Fosbury seemed to be doing well last September when he attended the Oregon State-Montana State game at Providence Park.
“He and (wife) Robin stopped by (athletic director) Scott Barnes’ booth before the game,” Preece said. “He was the same old Foz. Looked happy and well.”
And then the lymphoma came back. Later in the season, Fosbury attended another football game in Corvallis. He spent some time with Jess Lewis, the former OSU two-sport star who was a fellow Olympian (as a heavyweight wrestler) at Mexico City.

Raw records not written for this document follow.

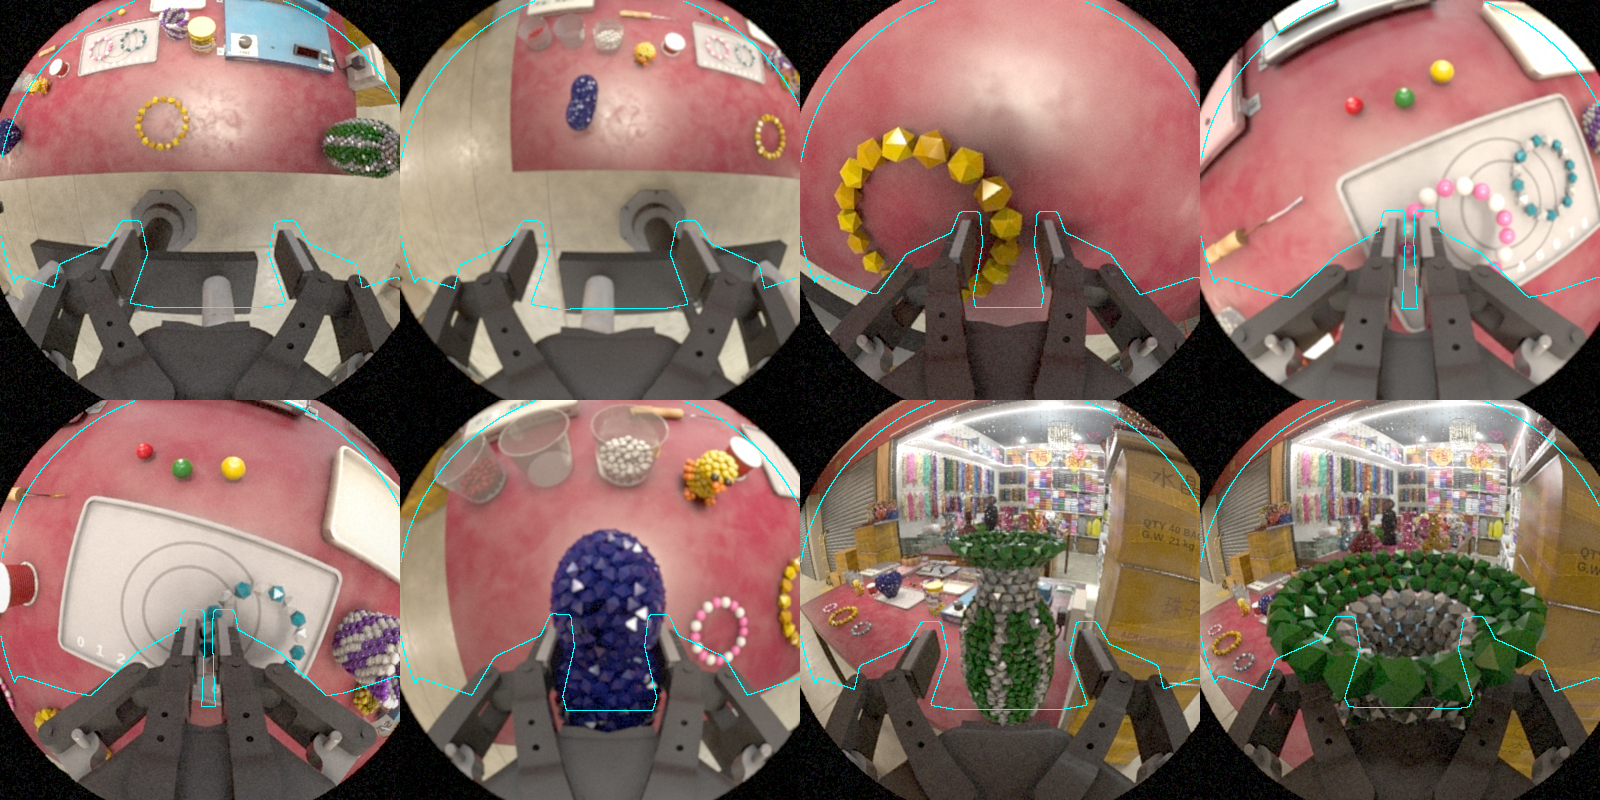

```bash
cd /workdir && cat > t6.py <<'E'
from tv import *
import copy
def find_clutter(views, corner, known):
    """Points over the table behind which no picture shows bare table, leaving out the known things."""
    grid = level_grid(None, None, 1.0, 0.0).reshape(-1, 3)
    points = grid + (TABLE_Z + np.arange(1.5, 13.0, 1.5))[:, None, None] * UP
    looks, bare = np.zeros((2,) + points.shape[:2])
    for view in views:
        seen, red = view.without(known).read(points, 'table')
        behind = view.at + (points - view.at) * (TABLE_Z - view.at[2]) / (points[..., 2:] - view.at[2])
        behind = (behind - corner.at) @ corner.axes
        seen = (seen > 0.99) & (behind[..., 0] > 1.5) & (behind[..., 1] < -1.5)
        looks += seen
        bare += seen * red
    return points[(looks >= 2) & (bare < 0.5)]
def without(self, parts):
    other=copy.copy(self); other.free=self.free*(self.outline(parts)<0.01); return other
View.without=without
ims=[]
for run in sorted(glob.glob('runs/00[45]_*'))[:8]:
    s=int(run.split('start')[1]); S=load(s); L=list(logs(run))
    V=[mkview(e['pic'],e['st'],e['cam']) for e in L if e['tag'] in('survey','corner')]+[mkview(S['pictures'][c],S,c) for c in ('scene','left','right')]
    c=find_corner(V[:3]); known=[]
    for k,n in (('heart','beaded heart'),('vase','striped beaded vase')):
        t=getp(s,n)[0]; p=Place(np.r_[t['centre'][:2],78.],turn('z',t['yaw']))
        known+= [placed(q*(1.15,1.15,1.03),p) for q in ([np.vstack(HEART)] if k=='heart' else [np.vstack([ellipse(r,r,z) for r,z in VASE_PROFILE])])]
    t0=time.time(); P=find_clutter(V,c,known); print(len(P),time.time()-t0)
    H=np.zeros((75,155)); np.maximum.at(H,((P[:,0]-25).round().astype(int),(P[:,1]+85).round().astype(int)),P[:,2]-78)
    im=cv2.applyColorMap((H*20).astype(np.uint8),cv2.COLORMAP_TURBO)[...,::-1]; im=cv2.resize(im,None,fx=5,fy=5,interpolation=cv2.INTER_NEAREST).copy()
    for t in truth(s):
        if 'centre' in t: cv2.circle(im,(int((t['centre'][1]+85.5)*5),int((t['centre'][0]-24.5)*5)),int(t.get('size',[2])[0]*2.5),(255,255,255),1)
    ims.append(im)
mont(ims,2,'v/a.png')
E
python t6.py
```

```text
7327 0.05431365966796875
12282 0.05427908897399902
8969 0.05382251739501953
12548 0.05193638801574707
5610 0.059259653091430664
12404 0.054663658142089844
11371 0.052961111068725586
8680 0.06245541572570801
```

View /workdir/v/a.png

“The cancer had come back,” Lewis said. “I could tell. He was pretty pale. It wasn’t like Foz. He Iiked his sun tan, almost as much as he liked getting over the bar.”
“I’d heard a month ago that his cancer had come back,” Welch said. “I didn’t think he’d be gone this soon. He kept it to himself pretty well.”
“I was caught by surprise,” Preece said. “That was the way he was. Didn’t want anybody to worry about him or feel sorry for him.”
Now, so quickly, so sadly, Foz has left the pit for good.
It’s hard for many to grasp the fact that he’s gone.
“It’s a big loss,” Woods said. “Not just for his family and friends, but for the world.”
“I’m really sad my friend is gone,” Radetich said. “As high jumpers, we were always trying to escape the bounds of gravity, and we always failed. I hope he is enjoying the big high jump pit in the sky.”